ケッチや巣穴が音を立てるのは当然のことだ。ケーブルの唸り、床のきしみ、ハンモックの揺れ。エーテルで光る目が心地よい暗闇の中で瞬きするはずだった。
ヤラスキスは施設の部屋のすべてが、修理された機械や盗み出された娯楽や聞きなれた音で満たされると思っていた。
だが今となっては、施設からは孤独な音しか聞こえてこない。施設内放送でさえもが慰めになりかけている。

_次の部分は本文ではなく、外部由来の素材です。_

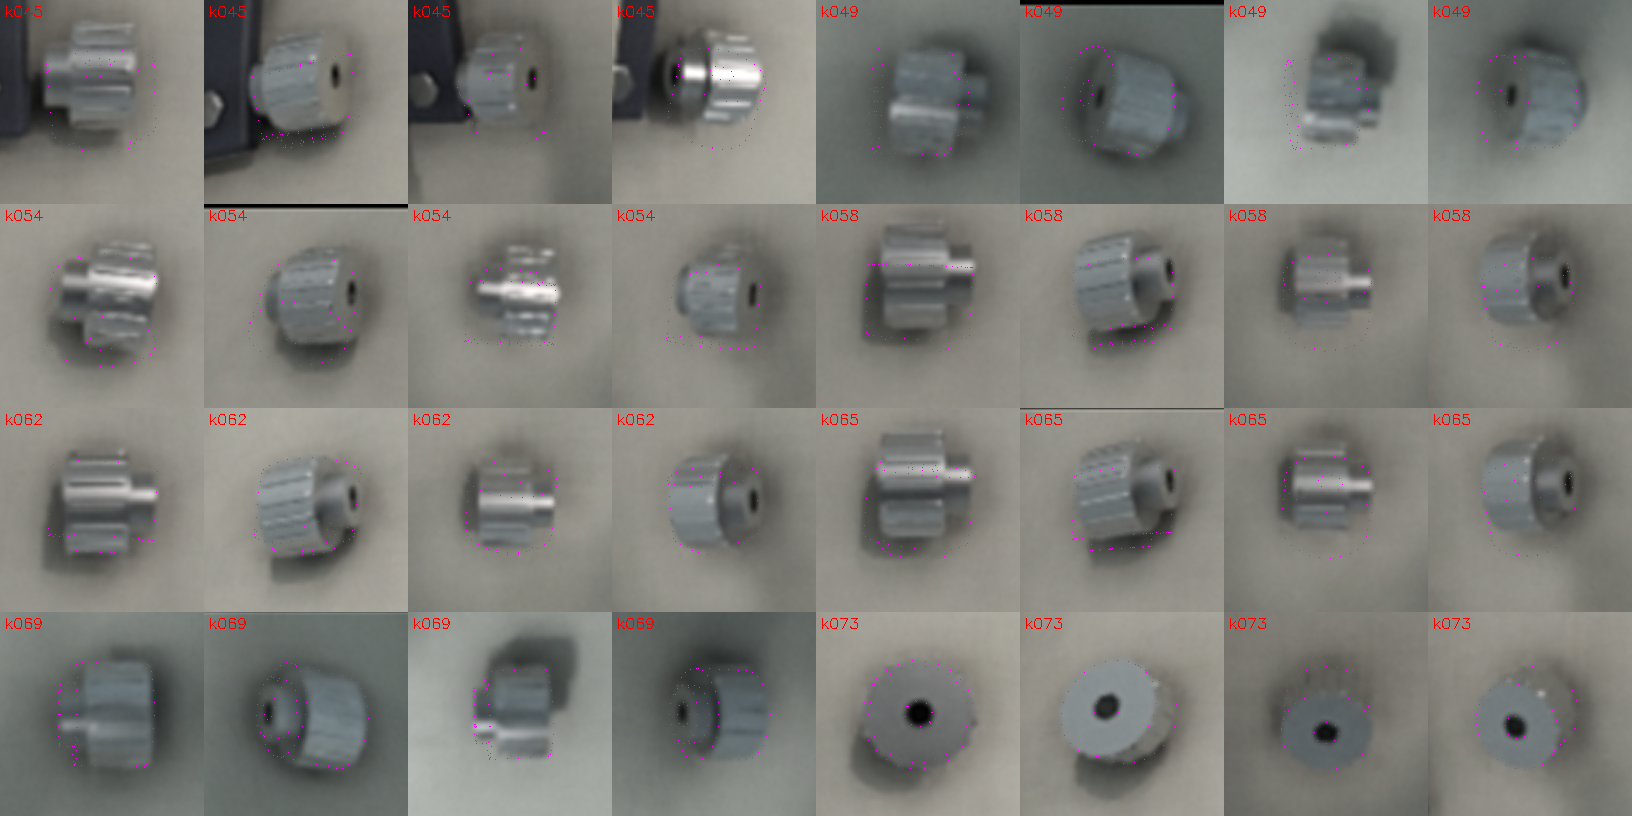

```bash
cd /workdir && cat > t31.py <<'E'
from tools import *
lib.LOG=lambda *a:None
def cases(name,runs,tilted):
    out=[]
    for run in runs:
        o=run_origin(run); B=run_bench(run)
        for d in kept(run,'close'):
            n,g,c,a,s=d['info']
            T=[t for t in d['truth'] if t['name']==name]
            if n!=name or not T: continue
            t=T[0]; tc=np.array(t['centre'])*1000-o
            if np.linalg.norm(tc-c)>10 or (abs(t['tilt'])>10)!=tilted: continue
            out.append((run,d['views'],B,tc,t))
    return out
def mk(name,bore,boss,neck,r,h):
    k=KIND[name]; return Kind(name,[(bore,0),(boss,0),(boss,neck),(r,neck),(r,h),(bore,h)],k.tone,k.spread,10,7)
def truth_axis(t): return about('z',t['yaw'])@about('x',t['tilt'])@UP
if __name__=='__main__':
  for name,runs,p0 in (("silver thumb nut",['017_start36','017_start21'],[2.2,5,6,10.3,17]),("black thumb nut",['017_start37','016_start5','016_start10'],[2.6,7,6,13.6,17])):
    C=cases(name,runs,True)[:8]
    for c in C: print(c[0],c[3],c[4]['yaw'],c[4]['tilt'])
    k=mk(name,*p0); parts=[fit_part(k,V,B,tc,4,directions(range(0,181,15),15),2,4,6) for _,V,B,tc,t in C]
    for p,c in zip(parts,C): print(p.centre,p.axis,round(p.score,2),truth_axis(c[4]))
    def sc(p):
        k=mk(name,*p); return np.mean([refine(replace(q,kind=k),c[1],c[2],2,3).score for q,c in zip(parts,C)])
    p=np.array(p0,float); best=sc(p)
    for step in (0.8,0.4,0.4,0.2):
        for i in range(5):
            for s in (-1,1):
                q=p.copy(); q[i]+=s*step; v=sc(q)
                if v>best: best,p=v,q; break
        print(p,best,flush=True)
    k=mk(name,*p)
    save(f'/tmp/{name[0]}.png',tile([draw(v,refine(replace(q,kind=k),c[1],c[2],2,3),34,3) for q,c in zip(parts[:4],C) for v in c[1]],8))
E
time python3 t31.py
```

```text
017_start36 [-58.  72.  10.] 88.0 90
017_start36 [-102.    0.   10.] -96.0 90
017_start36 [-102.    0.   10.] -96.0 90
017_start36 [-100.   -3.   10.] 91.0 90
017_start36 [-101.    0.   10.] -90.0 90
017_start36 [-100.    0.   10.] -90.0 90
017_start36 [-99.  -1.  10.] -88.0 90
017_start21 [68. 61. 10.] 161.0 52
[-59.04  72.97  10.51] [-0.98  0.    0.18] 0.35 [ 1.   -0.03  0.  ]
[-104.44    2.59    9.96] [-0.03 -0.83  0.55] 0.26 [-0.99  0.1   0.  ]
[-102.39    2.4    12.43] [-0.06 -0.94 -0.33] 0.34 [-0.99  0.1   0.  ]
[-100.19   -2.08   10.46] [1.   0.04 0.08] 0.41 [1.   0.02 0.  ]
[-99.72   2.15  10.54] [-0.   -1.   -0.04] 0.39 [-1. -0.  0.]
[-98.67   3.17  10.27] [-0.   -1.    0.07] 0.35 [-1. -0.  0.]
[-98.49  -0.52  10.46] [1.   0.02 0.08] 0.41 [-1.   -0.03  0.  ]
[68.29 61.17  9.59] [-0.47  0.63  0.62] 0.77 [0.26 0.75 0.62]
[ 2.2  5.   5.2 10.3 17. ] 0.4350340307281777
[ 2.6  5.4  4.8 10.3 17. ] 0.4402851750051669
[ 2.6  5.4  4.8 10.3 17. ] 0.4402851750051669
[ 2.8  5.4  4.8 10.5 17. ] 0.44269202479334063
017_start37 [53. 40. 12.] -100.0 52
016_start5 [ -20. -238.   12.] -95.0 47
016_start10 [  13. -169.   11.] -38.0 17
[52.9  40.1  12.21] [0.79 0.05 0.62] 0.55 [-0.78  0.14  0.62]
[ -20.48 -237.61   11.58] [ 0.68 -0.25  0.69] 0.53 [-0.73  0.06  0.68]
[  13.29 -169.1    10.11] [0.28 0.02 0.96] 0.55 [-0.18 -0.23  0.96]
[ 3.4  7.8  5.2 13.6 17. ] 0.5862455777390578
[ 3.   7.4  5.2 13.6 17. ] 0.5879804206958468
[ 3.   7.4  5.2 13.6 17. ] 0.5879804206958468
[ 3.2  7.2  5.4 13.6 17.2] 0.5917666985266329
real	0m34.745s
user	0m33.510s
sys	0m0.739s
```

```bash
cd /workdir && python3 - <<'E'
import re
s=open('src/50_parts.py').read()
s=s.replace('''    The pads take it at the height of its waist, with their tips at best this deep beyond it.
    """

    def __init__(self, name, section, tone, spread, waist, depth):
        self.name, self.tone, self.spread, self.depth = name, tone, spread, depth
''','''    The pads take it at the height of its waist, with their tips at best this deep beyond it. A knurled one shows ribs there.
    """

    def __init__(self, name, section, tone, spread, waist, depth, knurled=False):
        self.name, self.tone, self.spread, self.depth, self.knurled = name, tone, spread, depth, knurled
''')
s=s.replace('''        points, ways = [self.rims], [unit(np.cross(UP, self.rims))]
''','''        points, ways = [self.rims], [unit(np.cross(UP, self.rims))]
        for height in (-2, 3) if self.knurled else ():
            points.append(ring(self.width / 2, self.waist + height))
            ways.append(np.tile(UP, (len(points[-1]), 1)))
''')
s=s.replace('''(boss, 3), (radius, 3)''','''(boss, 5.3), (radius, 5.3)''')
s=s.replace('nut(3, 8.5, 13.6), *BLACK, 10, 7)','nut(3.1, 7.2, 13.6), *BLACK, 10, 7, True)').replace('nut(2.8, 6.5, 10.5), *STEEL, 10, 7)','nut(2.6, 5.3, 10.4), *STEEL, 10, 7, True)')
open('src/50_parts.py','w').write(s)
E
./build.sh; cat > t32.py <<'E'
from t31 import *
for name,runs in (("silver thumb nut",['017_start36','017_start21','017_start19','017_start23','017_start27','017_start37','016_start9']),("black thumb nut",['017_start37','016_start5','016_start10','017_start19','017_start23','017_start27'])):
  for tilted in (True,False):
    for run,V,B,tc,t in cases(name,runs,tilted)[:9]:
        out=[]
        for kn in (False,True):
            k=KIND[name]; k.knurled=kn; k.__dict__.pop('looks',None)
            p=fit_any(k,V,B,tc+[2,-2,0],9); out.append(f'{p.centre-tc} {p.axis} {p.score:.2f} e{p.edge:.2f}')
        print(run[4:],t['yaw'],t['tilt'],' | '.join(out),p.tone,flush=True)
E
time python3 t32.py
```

もう何日もカルルホを見ていない。残されたエンジニアたちはお互いとしか話そうとせず、サービターは緊張したように身を寄せ合いながら空中で唸り、揺らいでいる。
そして、何かが通路を徘徊している。
それはエリクスニーと同じ目を持っているが、普通とは違って目をちらつかせない。エーテルではない何かを力の源にしているその目は揺るぎなく燃え続けている。恐怖のあまりにマローダーでさえもが、階層に構わずに彼女にそう囁く。
ヤラスキスは気門でもその存在を感じる。彼女は身を隠すためにカルルホの作業場に向かう。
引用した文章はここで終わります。